Antes de ser contratada pela Amazon, a mulher dele recebia um salário mensal bruto de 14.000 coroas checas (US$ 650) como costureira. Ele acrescenta, no entanto, que as três horas não remuneradas passadas diariamente no transporte — e os atrasos antes e depois do trabalho — também deveriam ser considerados.

"Se eu contar o transporte, a minha renda bruta é de 80 coroas checas (US$ 3,75) por hora. Você não tem tempo para mais nada além de trabalhar e dormir", relata outro funcionário.

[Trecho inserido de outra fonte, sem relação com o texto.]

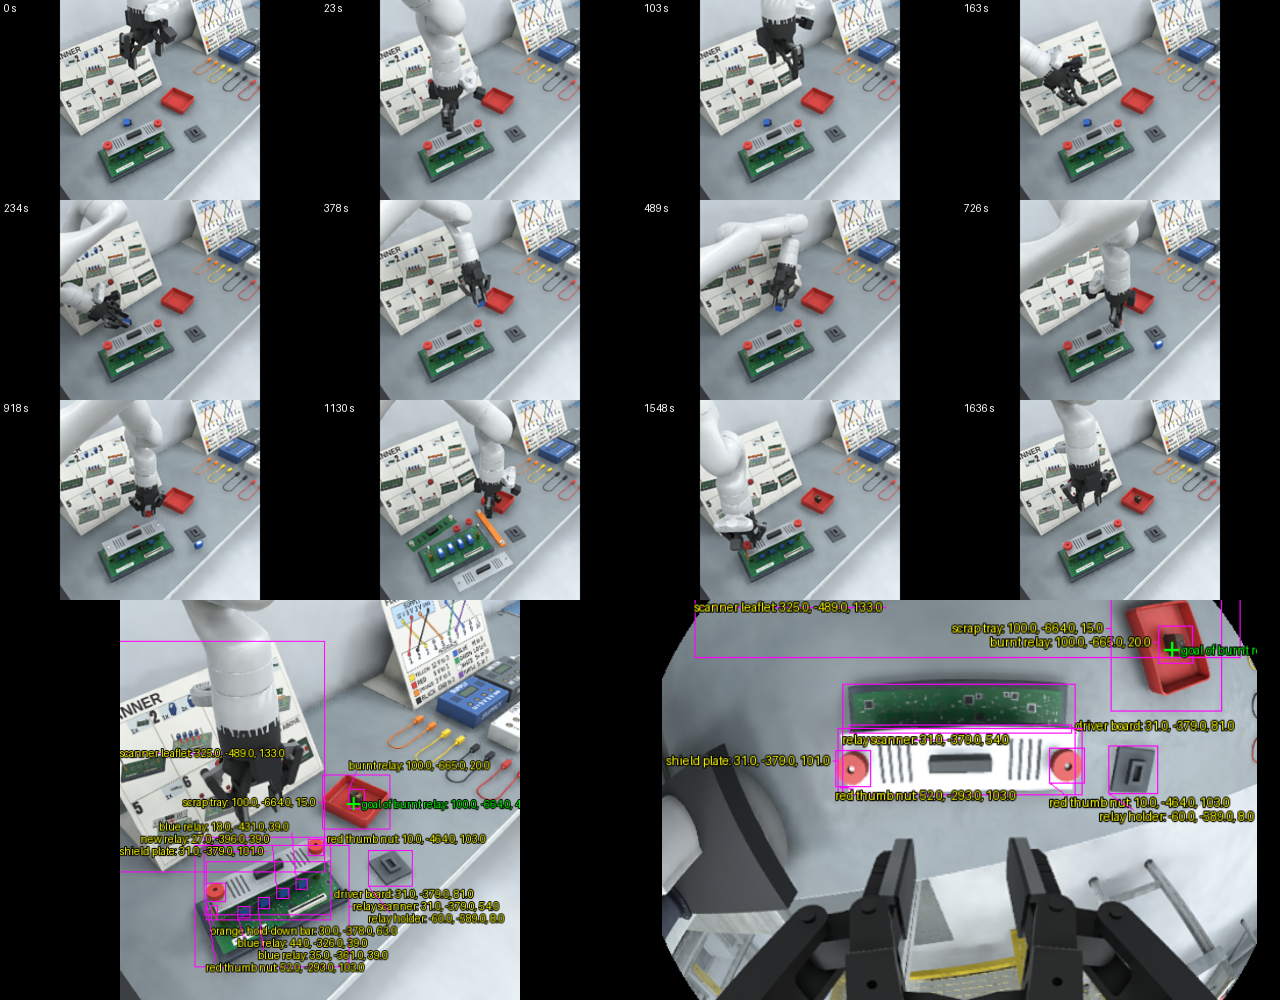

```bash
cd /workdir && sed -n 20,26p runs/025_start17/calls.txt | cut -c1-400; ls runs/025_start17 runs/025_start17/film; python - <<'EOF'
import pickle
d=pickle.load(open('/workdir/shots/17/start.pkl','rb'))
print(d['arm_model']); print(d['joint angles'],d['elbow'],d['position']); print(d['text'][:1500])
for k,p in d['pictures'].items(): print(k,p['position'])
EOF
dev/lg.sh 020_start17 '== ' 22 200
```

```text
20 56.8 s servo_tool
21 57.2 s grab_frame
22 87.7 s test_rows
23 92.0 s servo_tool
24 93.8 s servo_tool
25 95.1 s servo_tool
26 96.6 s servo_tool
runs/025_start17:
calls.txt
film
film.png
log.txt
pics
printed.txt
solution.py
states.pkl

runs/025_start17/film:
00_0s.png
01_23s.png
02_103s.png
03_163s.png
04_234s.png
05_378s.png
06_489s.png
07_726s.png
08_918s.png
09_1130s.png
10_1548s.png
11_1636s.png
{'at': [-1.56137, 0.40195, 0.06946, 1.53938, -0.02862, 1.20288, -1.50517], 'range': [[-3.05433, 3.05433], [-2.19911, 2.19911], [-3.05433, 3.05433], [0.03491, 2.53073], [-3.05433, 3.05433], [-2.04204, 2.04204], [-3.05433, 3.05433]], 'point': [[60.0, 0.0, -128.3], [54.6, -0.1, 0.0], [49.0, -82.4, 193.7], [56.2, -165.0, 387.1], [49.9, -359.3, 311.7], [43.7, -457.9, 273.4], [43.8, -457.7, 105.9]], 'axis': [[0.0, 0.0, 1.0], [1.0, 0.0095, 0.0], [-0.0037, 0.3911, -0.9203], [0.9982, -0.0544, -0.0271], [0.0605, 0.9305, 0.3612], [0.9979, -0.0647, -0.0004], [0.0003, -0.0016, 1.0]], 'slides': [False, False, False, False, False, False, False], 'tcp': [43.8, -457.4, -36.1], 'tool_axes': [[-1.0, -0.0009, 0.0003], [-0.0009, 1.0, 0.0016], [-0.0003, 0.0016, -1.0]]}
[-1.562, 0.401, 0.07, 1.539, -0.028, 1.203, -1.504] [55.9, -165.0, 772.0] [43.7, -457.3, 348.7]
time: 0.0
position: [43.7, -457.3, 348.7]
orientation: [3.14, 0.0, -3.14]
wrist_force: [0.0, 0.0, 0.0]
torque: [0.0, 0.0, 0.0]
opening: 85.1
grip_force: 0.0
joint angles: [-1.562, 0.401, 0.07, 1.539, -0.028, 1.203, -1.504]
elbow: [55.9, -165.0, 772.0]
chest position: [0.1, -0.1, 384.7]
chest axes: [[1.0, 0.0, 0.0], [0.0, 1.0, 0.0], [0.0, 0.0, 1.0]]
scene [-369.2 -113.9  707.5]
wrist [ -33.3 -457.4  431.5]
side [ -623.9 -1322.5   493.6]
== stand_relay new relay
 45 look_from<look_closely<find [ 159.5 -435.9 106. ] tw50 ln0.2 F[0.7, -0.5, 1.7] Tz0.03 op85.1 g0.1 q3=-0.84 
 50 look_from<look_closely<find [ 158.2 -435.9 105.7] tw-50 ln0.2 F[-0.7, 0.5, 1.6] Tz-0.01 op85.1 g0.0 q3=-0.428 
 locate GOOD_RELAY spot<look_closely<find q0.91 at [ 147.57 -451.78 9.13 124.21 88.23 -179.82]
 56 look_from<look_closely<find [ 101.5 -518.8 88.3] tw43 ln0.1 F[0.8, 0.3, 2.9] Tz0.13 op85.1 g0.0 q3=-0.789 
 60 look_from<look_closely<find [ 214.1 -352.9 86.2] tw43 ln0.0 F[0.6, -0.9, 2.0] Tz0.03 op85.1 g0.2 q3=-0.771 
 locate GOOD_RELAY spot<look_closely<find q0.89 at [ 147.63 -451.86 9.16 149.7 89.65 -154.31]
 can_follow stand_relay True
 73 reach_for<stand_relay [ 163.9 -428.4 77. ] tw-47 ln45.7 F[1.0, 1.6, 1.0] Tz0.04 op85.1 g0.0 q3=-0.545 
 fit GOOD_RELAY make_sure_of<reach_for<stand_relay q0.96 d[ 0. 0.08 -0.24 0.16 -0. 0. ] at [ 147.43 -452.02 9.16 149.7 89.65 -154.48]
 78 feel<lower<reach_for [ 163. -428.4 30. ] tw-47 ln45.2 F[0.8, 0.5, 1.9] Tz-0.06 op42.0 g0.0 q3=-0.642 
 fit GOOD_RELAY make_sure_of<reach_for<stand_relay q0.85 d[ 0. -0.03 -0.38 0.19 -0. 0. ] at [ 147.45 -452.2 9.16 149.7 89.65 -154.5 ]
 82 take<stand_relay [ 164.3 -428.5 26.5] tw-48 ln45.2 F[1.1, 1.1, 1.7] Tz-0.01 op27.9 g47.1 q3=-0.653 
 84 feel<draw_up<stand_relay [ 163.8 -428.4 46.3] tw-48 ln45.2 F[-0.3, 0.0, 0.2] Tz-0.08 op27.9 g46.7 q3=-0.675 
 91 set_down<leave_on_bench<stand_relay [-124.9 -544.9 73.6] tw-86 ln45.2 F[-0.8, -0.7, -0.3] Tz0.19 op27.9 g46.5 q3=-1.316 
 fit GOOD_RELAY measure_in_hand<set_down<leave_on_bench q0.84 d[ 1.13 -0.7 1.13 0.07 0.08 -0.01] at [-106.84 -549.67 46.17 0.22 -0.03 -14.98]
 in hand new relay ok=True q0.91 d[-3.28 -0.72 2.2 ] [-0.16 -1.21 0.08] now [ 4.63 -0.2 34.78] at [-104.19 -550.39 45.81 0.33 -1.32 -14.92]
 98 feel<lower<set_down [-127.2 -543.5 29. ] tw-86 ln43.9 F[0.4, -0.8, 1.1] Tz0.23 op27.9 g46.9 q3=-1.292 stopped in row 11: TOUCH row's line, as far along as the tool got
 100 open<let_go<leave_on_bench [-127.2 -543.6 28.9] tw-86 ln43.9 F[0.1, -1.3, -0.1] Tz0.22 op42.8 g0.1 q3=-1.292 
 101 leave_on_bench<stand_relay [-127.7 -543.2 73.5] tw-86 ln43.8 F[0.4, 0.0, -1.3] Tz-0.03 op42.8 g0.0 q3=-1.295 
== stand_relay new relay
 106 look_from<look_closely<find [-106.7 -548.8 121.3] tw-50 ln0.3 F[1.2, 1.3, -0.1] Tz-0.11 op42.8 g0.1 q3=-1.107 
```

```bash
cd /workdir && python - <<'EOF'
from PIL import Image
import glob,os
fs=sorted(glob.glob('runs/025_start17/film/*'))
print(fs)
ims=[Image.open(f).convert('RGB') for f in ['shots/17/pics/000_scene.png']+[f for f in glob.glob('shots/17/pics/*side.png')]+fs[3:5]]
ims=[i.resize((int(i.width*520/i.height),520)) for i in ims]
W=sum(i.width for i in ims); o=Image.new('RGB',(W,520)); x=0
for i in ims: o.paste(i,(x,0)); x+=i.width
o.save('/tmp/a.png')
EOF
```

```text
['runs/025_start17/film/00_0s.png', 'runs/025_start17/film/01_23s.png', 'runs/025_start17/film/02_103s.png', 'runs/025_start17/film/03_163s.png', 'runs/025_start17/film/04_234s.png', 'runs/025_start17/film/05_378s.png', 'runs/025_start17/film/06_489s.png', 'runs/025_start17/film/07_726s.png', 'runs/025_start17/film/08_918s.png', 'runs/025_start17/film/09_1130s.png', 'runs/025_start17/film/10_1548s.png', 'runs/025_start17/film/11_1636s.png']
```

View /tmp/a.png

Os longos dias de trabalho e os longos deslocamentos explicam porque Kateřina não quer voltar para a Amazon. "É incompatível com os valores da minha família", explica. Ela diz que o marido, também empregado na Amazon, agora sai para trabalhar às 4 da manhã e volta para casa às 19 horas. Para ela, esta situação só poderia ser resolvida internando o filho num jardim de infância, onde a criança passaria períodos inteiros de quatro dias. Ela diz que esta solução é bastante comum em Most; "Mas eu simplesmente não faria isso com o meu filho", assevera.

Segundo o Sr. Mayer e a Sra. Příbrská, a Amazon insiste em que cada funcionário deve saber fazer tudo – receber, armazenar, escolher e embalar a mercadoria para o cliente. É na chamada "coleta" que eles andam até dez milhas por turno.

Ambos os sindicalistas observam que o infame sistema de controle por meio de scanners não é tão rigoroso como às vezes se alega. Por exemplo, não é um problema para eles irem ao banheiro, sempre que cumpram as normas a cada hora. Contudo, nem eles nem a alta administração em Praga sabem explicar como estas normas são determinadas.

"É algum tipo de algoritmo que só umas cinco pessoas na Europa entendem". Ele se baseia mais ou menos nos resultados da comparação entre os centros de distribuição, a qual determina a média que deve ser alcançada", explica Ivo.

Se alguém ficar para trás, pode ser submetido a um procedimento chamado ADAPT; após algumas etapas mal sucedidas, isto pode levar à demissão do funcionário. Porém, eles explicam que a palavra dos gerentes individuais também conta nesta avaliação semanal.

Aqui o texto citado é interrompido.